Über ihnen an der Uferböschung grasen die Gänse. Mit einem Bestimmungsbuch kann man unschwer drei Arten unterscheiden: die Grau-, die Kanadagänse und die Nilgänse, die sich am lautesten vernehmen lassen. Gemütlich auf der Bank sitzend erlebt man einen Einblick in die artenreiche Vogelwelt des Naturschutzgebietes, das seine Ruhe auch dann mit den Besuchern teilt, wenn zwischen Sperrmauer und Stockumer Damm der Verkehr überflutet.
Für einige Wochen geben sich in den Abendstunden große Scharen Kormorane ein Stelldichein. Sie haben immer an demselben Uferstreifen ihren Sammelplatz. Einige schwimmen, andere lüften und trocknen ihr Gefieder. Zeitweilig sind es mehrere hundert, die gegen 19 Uhr sehr geordnet auffliegen, sich zu größeren Gruppen zusammenschließen und über Baumwipfel und Berge gezielt nach Westen – möhneabwärts – fliegen. Die Kormorane gewinnen an Höhe und verschwinden in der Ferne. Jeden Abend wählen sie denselben Weg zu ihrem Schlafplatz.

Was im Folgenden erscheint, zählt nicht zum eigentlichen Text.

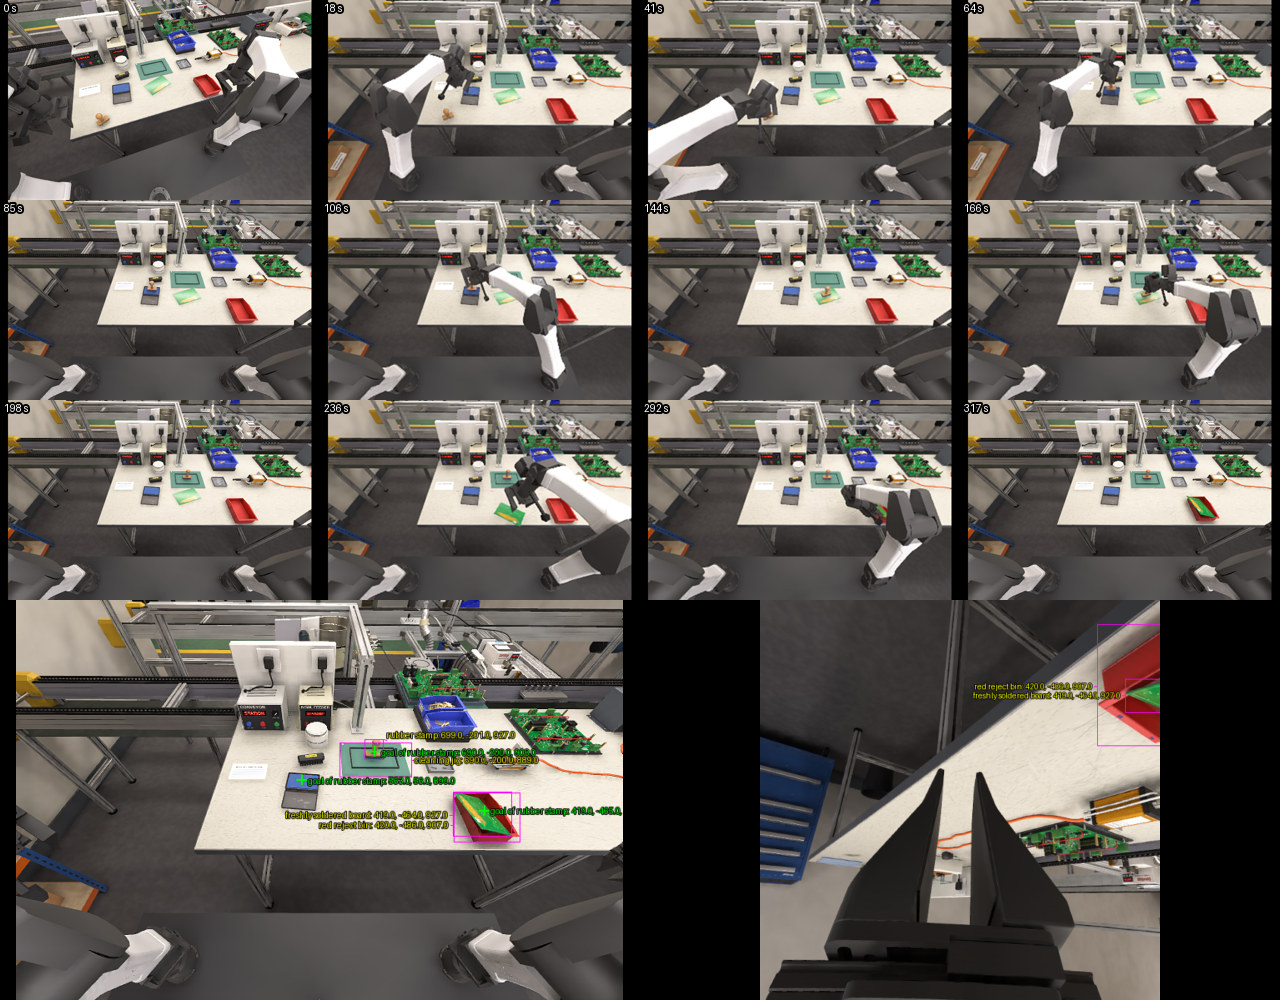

Vogelfreunde sprechen von einem „Naturschauspiel“. Gelegentlich genießen sie auch noch den Anblick von Sika- und Schwarzwild, das – vom Menschen ungestört – am gegenüberliegenden Waldrand äst. Wenn dann noch am wolkenlosen, blauen Himmel zur selben Zeit die Sonne untergeht, ist die Stimmung perfekt, wären da nicht die Privatflugzeuge, die fast unentwegt über dem Möhnetal ihre Kreise ziehen, als wäre das Flugbenzin nicht schon längst in der Kritik der jungen Menschen, die sich zu recht darum sorgen, dass uns die Schönheit der Schöpfung erhalten bleibt.